“The issue that antidepressants help about half the time is absolutely right.”

Amy Ellis Nutt:

“Multiple drugs overload the system in ways we can’t predict,” said Rene Muller, a psychologist at Johns Hopkins. “Everyone metabolizes drugs differently, which also affects how they interact with each other.”

Four years ago, Charlotte Sieber met Jennifer Roeder, who told of her own travails trying to come off psychiatric medications when they failed to help her feel less depressed.

“It was the first time she heard that maybe the drugs were hurting, not helping,” Roeder said.

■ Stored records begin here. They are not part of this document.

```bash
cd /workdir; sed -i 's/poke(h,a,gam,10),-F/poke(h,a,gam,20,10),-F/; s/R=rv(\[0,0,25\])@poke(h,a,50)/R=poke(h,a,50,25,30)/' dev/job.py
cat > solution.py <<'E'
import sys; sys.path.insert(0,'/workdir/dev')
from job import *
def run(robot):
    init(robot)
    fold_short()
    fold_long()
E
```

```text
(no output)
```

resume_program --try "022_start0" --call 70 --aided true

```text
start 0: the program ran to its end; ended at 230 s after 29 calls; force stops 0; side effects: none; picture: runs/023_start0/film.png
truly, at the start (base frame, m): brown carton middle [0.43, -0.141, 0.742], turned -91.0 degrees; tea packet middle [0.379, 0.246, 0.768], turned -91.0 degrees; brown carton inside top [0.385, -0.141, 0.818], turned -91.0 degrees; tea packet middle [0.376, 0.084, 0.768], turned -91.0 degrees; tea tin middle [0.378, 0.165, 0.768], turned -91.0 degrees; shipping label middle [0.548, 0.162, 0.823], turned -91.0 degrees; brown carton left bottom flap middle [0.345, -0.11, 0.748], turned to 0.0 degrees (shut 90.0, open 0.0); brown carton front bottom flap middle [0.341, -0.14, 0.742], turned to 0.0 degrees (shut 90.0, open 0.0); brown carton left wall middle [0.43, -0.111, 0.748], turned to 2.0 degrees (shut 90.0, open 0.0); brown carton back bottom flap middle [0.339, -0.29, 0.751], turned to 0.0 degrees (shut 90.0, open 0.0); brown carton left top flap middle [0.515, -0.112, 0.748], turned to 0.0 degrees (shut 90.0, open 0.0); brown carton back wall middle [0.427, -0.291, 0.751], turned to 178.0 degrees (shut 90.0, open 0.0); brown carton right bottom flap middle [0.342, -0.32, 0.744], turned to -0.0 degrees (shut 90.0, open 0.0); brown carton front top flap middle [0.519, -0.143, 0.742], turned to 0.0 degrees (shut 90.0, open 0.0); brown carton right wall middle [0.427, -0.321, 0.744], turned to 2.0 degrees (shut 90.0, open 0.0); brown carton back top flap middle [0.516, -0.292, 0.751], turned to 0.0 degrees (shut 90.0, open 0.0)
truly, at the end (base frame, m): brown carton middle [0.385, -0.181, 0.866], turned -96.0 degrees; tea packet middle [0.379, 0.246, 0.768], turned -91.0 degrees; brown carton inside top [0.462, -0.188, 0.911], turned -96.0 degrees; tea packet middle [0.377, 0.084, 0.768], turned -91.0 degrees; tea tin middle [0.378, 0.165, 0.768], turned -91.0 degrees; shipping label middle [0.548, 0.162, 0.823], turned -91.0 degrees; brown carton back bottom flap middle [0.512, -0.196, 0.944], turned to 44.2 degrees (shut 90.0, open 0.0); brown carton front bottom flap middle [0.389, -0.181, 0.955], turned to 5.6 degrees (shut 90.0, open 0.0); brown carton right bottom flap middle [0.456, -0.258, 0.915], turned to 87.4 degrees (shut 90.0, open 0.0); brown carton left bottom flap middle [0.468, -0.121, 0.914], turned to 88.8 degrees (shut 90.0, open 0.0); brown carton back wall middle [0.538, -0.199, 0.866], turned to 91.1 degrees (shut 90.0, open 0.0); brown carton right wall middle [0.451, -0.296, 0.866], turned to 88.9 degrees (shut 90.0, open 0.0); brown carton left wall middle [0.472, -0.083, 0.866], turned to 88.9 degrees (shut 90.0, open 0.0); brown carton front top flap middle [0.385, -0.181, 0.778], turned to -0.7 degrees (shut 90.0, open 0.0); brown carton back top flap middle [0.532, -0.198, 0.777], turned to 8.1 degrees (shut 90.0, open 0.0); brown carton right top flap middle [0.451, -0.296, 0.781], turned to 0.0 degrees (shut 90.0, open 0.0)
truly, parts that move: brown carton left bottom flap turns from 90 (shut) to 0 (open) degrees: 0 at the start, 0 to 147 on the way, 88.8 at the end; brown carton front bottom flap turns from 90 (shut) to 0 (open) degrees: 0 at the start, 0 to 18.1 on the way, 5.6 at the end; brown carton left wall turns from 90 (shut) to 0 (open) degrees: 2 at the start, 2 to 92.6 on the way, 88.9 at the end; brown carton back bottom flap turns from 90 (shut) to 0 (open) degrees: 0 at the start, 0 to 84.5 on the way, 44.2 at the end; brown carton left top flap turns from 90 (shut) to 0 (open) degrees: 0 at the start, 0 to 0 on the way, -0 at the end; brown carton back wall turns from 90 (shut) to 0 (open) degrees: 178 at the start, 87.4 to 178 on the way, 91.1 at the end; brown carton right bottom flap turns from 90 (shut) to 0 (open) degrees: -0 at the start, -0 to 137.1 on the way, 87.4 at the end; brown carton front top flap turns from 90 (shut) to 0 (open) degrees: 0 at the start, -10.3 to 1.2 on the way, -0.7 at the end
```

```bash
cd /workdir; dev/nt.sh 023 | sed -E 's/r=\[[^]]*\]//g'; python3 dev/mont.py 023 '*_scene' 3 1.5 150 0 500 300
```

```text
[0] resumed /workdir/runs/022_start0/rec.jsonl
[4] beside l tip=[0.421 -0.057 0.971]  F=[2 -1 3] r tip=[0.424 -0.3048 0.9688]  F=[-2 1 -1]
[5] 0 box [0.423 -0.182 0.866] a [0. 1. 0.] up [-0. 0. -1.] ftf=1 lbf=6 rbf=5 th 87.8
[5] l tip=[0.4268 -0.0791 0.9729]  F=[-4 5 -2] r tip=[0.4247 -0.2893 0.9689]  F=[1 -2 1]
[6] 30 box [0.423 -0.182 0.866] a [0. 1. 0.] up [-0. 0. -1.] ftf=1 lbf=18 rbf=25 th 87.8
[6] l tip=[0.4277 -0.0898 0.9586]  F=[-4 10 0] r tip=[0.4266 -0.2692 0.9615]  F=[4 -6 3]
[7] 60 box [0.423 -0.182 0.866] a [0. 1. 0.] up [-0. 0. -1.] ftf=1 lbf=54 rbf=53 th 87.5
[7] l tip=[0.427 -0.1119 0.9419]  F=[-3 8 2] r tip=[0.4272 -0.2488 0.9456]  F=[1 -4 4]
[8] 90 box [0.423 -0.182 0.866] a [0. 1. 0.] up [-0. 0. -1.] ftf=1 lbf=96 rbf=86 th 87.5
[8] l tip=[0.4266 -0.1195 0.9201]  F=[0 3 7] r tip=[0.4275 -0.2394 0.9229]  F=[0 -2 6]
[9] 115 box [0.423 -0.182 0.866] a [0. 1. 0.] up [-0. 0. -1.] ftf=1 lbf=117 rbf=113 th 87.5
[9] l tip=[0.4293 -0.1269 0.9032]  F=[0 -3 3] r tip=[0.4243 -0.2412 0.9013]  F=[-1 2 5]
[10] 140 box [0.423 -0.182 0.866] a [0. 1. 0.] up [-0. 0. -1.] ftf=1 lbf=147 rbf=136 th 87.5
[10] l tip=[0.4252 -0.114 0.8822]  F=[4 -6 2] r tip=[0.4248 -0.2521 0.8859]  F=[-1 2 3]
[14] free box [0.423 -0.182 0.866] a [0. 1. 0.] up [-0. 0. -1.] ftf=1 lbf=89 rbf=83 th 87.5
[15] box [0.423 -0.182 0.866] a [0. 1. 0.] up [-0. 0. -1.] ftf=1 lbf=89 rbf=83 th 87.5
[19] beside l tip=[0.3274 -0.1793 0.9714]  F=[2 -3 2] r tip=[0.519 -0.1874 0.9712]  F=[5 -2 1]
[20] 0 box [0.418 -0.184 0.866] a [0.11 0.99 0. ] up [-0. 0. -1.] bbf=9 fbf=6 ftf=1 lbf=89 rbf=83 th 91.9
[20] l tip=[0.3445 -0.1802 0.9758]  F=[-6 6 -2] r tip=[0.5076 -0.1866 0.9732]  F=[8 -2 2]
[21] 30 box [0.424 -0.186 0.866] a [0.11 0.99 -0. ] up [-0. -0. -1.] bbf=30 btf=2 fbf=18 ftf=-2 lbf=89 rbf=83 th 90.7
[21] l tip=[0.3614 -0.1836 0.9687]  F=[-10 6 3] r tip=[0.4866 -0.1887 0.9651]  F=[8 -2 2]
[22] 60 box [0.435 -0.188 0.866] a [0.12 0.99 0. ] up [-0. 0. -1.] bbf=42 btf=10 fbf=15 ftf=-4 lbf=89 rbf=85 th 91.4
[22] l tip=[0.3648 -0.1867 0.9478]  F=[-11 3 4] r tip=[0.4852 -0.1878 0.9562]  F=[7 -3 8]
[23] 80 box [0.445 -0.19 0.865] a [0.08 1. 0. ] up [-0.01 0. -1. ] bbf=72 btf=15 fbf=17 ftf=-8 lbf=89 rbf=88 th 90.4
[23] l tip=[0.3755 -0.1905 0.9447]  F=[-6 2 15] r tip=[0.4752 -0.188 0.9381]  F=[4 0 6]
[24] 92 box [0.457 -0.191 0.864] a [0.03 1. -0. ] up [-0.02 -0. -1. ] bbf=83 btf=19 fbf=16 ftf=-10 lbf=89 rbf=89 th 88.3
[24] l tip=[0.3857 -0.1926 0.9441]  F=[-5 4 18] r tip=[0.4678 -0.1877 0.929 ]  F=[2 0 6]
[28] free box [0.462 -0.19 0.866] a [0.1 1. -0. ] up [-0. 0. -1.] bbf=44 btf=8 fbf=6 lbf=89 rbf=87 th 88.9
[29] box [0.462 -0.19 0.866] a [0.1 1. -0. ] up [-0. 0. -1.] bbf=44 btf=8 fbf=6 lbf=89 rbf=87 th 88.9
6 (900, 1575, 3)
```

Sieber began to slowly wean herself off her many medications, tapering the drugs one at a time, according to family and friends, though she often had to stop to let her body and mind recover.

“It’s really hard to withdraw from antidepressants,” said New York psychiatrist and pharmacology expert Julie Holland. In some cases, “people feel like cold water is running down their spine. They can feel their brain sloshing around, or electric zaps in their head.”

By July 2015, Sieber had successfully discontinued all but one of her psychiatric medications.

“One of her worst [side effects] was sleep. She could not sleep,” said Pati Wolfe, who often joined Sieber in the struggle to withdraw from drugs. “This went on for months and months. Maybe a couple of hours a night was all she would get.”

It was so bad that Sieber had to move out of the bedroom she shared with her husband so he could get some sleep. Heart palpitations, obsessive worrying and anxiety clouded her nights. She lost weight and sometimes told friends it was too hard to talk to them.